При таком подходе к теме Шекспира умаляется живой интерес, который сохраняет его трагедия для потомства. К тому же при этом отвлекаются и от характерного для эпохи Возрождения интереса к человеческой личности как высшей ценности и основного предмета искусства. Иначе говоря, этот мнимый, модернизирующий историзм игнорирует историческое своеобразие гуманистического реализма Возрождения.

Вообразим, однако, что у Лира не три дочери, а только две: Гонерилья и Корделия. Ответ Корделии не удовлетворил короля, и он отдает все королевство Гонерилье. Изменилось бы что-нибудь в судьбе Лира? Он подвергся бы тем же унижениям, так же скитался бы в степи, горечь обиды была бы еще острей, неблагодарность дочери еще более чудовищной. Глостер, – параллельный Лиру образ, у которого только два сына, – разделяет его судьбу. Трагедия, таким образом, сохранила бы свою остроту, несколько изменившись в деталях (не было бы заигрывания Эдмунда с двумя сестрами и т. п.), хотя единство государства не было бы нарушено.

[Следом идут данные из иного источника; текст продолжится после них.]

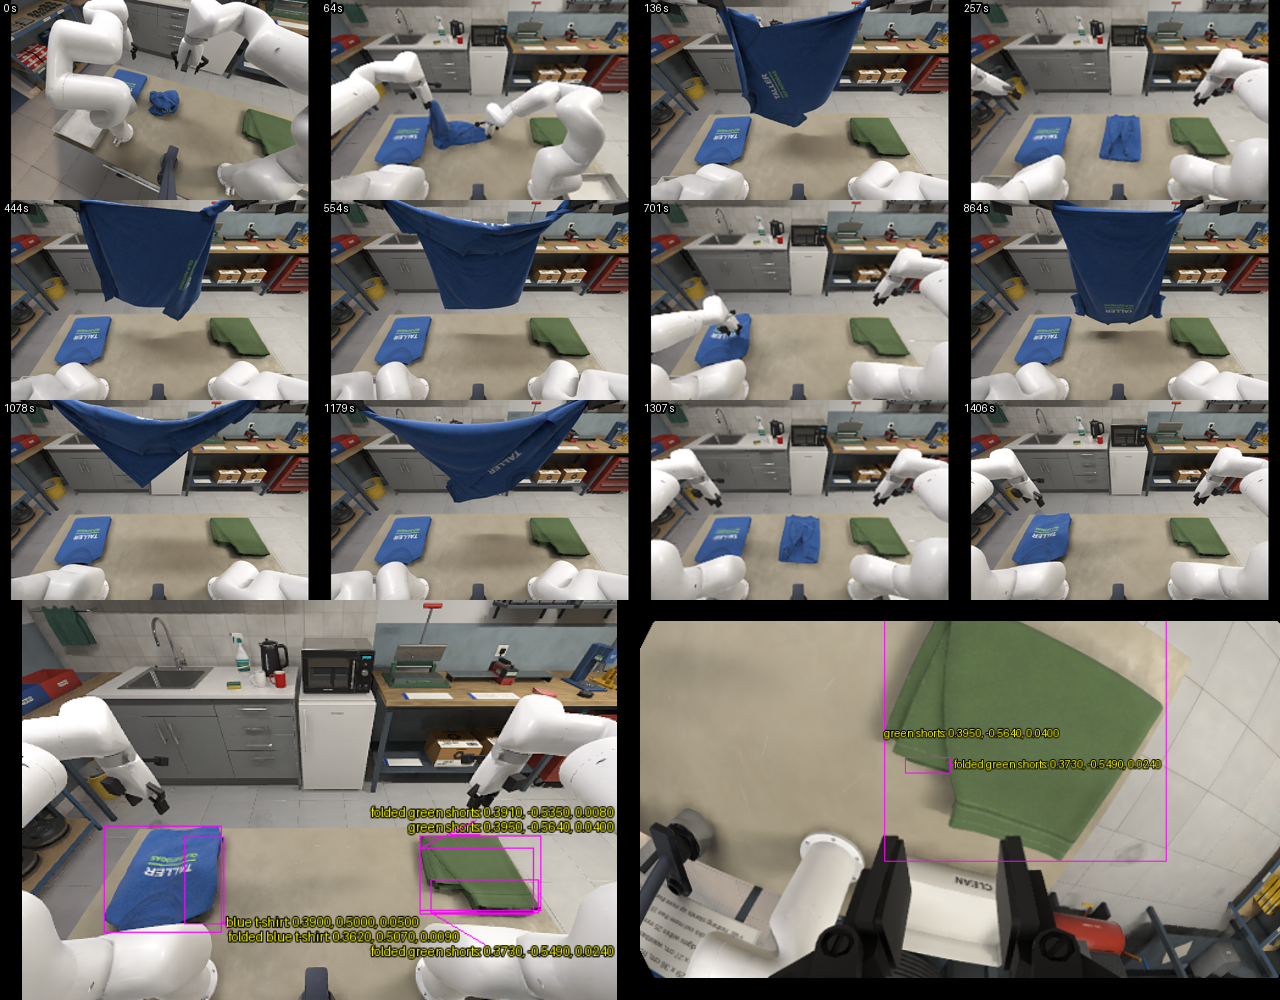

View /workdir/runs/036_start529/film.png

Теперь вообразим другой вариант. У короля Лира, как показано в трагедии, три дочери, но после ответа Корделии Лир оставляет себе предназначенную ей треть государства. В этом случае король не мог бы оказаться нищим, безумие и сцены в степи немыслимы, и трагедии нет, хотя «кусков государства» не два, а целых три. И если бы у Лира было, как у Даная, пятьдесят дочерей, оставь он себе хоть одну пятидесятую часть государства, – ситуация этой трагедии уже невозможна, хотя «дробить государство» на пятьдесят «кусков», что и говорить, нехорошо.

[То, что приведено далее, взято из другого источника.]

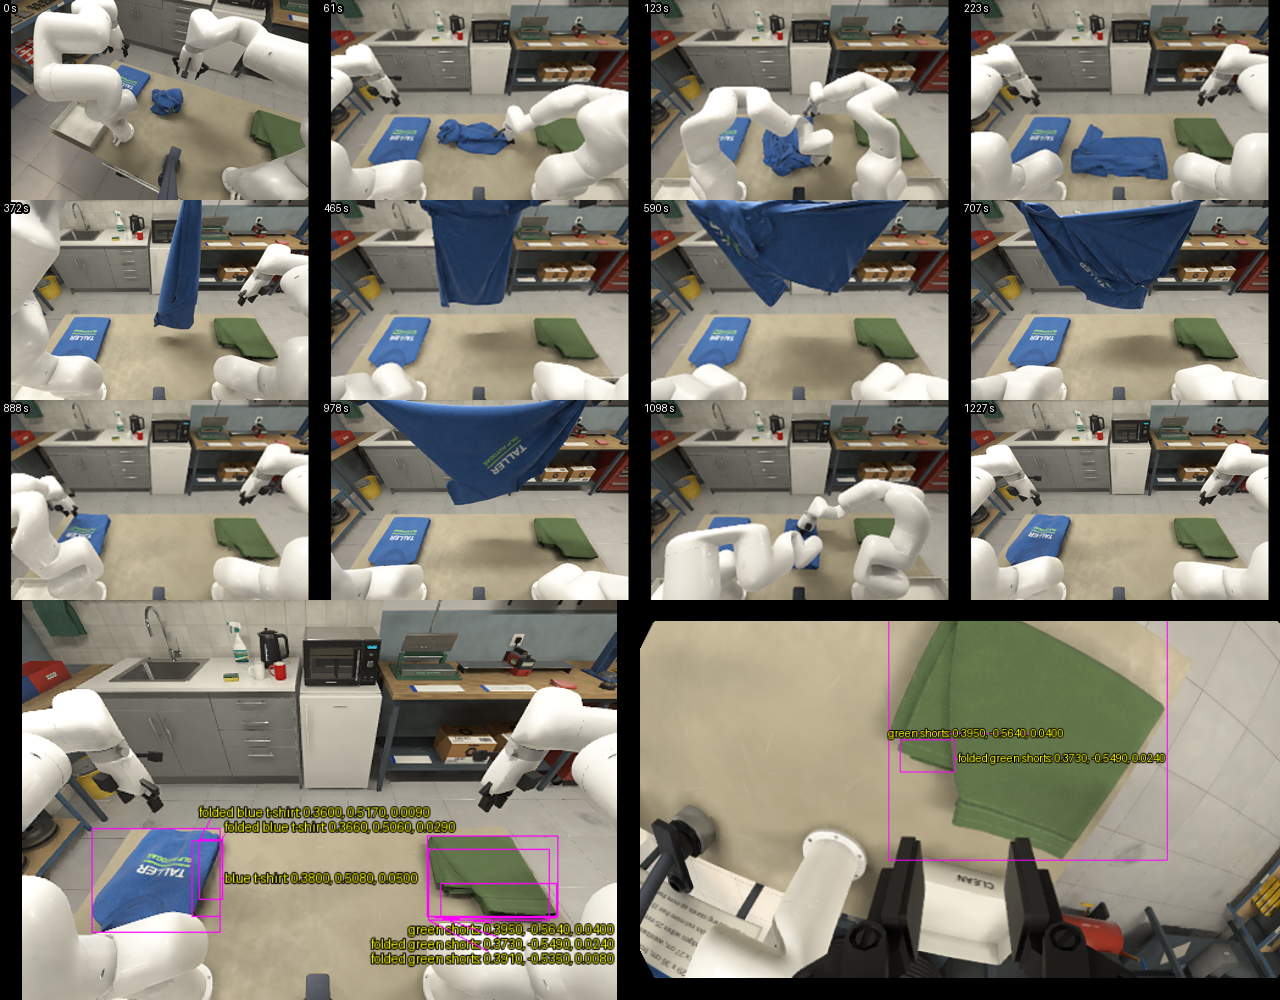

Нетрудно заметить, что трагедия «Отелло» сохраняется и без героя-мавра, что роль расового момента в интриге отнюдь не решающая, так как перед нами трагедия человека Возрождения, а не мавра в европейском обществе (которое, к слову сказать, в лице венецианского сената умеет ценить его заслуги).

Шекспир-трагик еще не исходит в своей поэтической теме из безличного государства, общественного долга и тому подобных начал, стоящих над героем и введенных в поэзию классицизмом как художественное завоевание Нового времени. Он только подводит мысль читателя к этим началам, как определяющим условиям человеческой жизни. Тема Шекспира еще не выступает непосредственно как социально-историческая тема, характерная для новейшей драмы, хотя проблематика его трагедии с замечательным реализмом отражает социальную жизнь его эпохи. Именно в том, как Шекспир обосновывает трагедию человеческих чувств, мы видим его глубокий интерес к материальным коллизиям, к социальным проблемам века. Ведь сама идея свободного, ничем не скованного, сильного и прекрасного человека возникла из того социального переворота, из тех великих исторических изменений, которые поставили умы Возрождения перед необходимостью оценить происходящий социальный процесс, разобраться в том, что он сулит для расцвета человеческой личности.

Тема Шекспира, как и мышление всего гуманизма, носит «антропологический» характер. Шекспир исходит в своих трагедиях из возможностей свободного человека, идеализированного в духе Ренессанса до уровня героя. Трагедия Шекспира основана на гибели этого героя в связи с торжеством устоев нового буржуазного и абсолютистского общества.

Анализ развития магистральной темы творчества зрелого Шекспира (и темы всего позднего Возрождения) удобнее всего начать с «Отелло».

В первых двух действиях трагедии Отелло воплощает то представление о человеке, к которому пришел высокий Ренессанс. Это – гуманистическая вера в человека как творца своей судьбы, вера в «пантагрюэльски» гармоническое проявление естественных, свободных страстей.